In a frustrating shuffle known to millions, I recently paid one creditor with funds from a different line of credit. I don't normally pay debts with borrowed money, but we didn't have the cash. And after years of good relations, a merchant had decided to play hardball with a balance I had failed to resolve. Time flies when you are all tapped out and feeling uncooperative: 90 days after sending me the first bill, 60 days after denying my appeal, three weeks after a Final Notice, they sent in the bag men.

Though I have heard the tune in which Rihanna asks, in effect, if you happen to have the money you owe her, this was my first time getting a letter from a collections agency. I can report that there is something harmful to the customer-merchant relationship in being downgraded from buyer to deadbeat. After years of loyal patronage, I had been handed off to a north-metro operation that conducted its shakedown on blue paper and in Western Union prose. I viscerally disliked the sight of my name in its fonts from the 1980s. I was prepared to do whatever it took to get this call center out of our lives.

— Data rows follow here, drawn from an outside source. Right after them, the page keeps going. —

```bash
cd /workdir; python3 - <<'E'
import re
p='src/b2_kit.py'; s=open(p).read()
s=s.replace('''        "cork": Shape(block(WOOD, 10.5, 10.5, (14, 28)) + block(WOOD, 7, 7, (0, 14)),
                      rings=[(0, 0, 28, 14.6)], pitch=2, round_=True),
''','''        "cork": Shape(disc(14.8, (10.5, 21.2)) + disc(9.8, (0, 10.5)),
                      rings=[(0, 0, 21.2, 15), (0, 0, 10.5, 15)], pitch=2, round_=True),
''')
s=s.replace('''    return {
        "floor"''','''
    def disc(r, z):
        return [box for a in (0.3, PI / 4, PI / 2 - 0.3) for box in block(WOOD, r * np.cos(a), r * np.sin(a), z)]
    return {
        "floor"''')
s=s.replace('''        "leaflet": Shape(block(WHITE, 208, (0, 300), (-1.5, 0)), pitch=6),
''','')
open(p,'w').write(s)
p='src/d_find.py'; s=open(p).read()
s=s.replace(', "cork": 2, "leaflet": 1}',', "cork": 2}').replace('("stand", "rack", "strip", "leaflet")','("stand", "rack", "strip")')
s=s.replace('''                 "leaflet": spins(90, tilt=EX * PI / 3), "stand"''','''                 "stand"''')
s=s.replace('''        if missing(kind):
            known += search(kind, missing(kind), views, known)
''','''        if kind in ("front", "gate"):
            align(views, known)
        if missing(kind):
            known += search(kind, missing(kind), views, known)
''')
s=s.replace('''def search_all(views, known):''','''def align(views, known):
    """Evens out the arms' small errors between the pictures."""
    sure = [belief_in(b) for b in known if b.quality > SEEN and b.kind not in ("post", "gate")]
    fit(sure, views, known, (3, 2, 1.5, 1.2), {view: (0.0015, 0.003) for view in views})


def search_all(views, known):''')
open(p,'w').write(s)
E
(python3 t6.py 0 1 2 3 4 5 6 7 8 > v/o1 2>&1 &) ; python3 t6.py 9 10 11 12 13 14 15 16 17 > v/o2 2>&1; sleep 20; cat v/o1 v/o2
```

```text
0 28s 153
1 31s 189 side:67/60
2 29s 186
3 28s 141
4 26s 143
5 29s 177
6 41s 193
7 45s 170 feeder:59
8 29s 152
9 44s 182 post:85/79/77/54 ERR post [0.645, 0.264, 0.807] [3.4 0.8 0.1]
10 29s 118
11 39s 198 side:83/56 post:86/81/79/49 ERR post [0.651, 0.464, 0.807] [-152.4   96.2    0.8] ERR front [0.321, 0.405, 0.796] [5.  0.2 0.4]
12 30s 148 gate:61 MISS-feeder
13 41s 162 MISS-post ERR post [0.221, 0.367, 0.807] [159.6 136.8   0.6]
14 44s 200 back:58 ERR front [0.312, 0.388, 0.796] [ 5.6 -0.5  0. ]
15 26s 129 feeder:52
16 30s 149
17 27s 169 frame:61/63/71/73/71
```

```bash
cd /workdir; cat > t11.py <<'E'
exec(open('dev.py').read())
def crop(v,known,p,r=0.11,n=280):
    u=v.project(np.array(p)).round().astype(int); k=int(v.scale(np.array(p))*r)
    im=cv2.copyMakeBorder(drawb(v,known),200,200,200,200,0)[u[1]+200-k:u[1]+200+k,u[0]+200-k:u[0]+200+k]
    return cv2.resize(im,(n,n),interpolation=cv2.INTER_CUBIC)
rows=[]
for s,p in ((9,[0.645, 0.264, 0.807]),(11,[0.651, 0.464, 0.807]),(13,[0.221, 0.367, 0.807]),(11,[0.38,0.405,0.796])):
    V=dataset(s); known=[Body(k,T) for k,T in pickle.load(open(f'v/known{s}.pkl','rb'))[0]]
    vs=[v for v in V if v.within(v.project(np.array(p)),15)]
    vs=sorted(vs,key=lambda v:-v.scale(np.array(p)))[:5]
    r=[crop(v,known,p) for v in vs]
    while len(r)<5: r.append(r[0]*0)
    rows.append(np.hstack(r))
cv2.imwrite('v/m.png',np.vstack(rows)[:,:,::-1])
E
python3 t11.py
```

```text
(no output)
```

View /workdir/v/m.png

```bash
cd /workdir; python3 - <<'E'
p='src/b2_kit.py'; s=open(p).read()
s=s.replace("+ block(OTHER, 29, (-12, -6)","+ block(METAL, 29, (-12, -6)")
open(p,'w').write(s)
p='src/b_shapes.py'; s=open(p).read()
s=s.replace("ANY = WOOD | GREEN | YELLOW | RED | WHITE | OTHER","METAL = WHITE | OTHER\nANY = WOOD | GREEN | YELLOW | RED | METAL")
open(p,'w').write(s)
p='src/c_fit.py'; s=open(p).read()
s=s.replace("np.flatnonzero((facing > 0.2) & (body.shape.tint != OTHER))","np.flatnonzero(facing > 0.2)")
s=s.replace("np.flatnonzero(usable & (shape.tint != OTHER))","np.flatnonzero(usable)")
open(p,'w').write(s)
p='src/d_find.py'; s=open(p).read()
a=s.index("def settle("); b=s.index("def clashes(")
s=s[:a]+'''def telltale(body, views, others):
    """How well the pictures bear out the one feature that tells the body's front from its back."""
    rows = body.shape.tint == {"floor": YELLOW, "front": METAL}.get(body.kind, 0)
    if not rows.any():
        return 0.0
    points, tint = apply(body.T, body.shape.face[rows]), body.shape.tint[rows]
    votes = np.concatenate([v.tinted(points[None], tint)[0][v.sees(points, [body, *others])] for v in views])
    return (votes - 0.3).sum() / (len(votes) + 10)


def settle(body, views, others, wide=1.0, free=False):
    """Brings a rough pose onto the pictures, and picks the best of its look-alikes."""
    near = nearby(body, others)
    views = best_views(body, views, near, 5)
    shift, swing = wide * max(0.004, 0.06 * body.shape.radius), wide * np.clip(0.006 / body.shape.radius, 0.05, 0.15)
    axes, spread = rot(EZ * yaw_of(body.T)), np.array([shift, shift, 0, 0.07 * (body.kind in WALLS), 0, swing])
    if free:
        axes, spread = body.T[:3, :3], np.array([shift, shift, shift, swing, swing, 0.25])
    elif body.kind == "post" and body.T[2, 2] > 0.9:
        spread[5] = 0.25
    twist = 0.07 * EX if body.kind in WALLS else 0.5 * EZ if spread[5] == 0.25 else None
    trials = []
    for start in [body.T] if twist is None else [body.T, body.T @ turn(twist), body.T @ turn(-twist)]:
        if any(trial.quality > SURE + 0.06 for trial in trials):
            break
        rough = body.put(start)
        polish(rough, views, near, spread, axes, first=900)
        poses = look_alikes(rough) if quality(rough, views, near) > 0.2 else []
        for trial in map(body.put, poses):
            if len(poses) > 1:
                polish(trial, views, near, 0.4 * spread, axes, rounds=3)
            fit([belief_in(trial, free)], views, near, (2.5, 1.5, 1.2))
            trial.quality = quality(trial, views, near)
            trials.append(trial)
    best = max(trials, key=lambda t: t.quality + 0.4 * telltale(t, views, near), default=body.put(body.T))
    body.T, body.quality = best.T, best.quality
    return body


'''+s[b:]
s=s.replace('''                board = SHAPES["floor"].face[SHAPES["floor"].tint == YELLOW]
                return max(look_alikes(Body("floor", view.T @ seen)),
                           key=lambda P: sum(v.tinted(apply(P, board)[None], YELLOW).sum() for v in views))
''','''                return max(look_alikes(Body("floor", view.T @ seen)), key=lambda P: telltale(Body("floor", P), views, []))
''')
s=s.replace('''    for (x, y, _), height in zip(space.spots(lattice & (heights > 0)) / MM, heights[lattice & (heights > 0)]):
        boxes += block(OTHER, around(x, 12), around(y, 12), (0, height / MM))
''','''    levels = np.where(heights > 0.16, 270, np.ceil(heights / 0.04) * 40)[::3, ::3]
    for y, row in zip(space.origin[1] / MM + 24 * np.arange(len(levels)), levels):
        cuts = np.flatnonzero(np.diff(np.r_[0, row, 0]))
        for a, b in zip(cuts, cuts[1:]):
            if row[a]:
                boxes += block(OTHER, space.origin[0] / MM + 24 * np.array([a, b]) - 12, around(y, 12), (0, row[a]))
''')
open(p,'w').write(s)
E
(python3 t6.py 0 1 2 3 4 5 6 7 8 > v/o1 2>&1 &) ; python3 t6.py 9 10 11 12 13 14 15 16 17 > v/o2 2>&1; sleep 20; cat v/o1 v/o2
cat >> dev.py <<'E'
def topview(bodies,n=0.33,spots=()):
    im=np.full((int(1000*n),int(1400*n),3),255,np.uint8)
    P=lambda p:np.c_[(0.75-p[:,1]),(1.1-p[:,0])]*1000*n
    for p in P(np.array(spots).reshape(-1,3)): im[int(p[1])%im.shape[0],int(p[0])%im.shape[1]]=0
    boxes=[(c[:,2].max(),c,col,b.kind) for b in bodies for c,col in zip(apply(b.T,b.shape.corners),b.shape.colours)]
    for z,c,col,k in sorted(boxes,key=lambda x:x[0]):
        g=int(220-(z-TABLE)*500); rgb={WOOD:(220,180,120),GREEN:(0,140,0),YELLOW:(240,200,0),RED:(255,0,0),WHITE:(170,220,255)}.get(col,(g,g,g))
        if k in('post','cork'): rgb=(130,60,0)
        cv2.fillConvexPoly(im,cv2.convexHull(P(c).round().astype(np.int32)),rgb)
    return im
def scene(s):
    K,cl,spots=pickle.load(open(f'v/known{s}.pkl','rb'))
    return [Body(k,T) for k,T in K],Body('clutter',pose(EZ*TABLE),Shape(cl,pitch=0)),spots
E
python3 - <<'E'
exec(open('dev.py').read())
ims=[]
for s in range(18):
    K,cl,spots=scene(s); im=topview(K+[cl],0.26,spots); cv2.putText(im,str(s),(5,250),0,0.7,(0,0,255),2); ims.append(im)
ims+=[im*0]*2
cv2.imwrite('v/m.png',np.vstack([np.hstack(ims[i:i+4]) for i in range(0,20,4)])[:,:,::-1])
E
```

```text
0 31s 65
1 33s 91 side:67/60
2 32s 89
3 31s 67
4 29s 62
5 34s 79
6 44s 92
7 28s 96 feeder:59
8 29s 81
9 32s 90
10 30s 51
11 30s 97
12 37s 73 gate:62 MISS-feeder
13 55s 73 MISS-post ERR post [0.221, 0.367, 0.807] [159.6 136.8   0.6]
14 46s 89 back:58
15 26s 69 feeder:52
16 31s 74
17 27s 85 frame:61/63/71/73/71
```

I normally stay on top of the finances, but we had been busy paying other expenses — some of them owed to the same vendor for purchases made by my wife. The charge in question had been laughably overpriced — marked up with swagger. And I now know I could have lived without this $521 impulse buy — like a pair of $200 stretch pants or $300 headphones. But I'd had no way of judging the value of these goods. In fact, I wasn't given a single term of the sale.

The vendor, not I, had decided I would be buying the service. The vendor withheld discussion of price, or cheaper alternatives, or any sort of context to help a person understand its value. It goes without saying that if I was not happy with this item, I could never get a refund.

And I absorbed these Dali-esque conditions of sale under subtle pressures thanks to a host of cultural norms, including the importance of being a good user of this particular product line, the importance of showing deference to this particular type of salesman, and, on a personal level, the importance of avoiding early death.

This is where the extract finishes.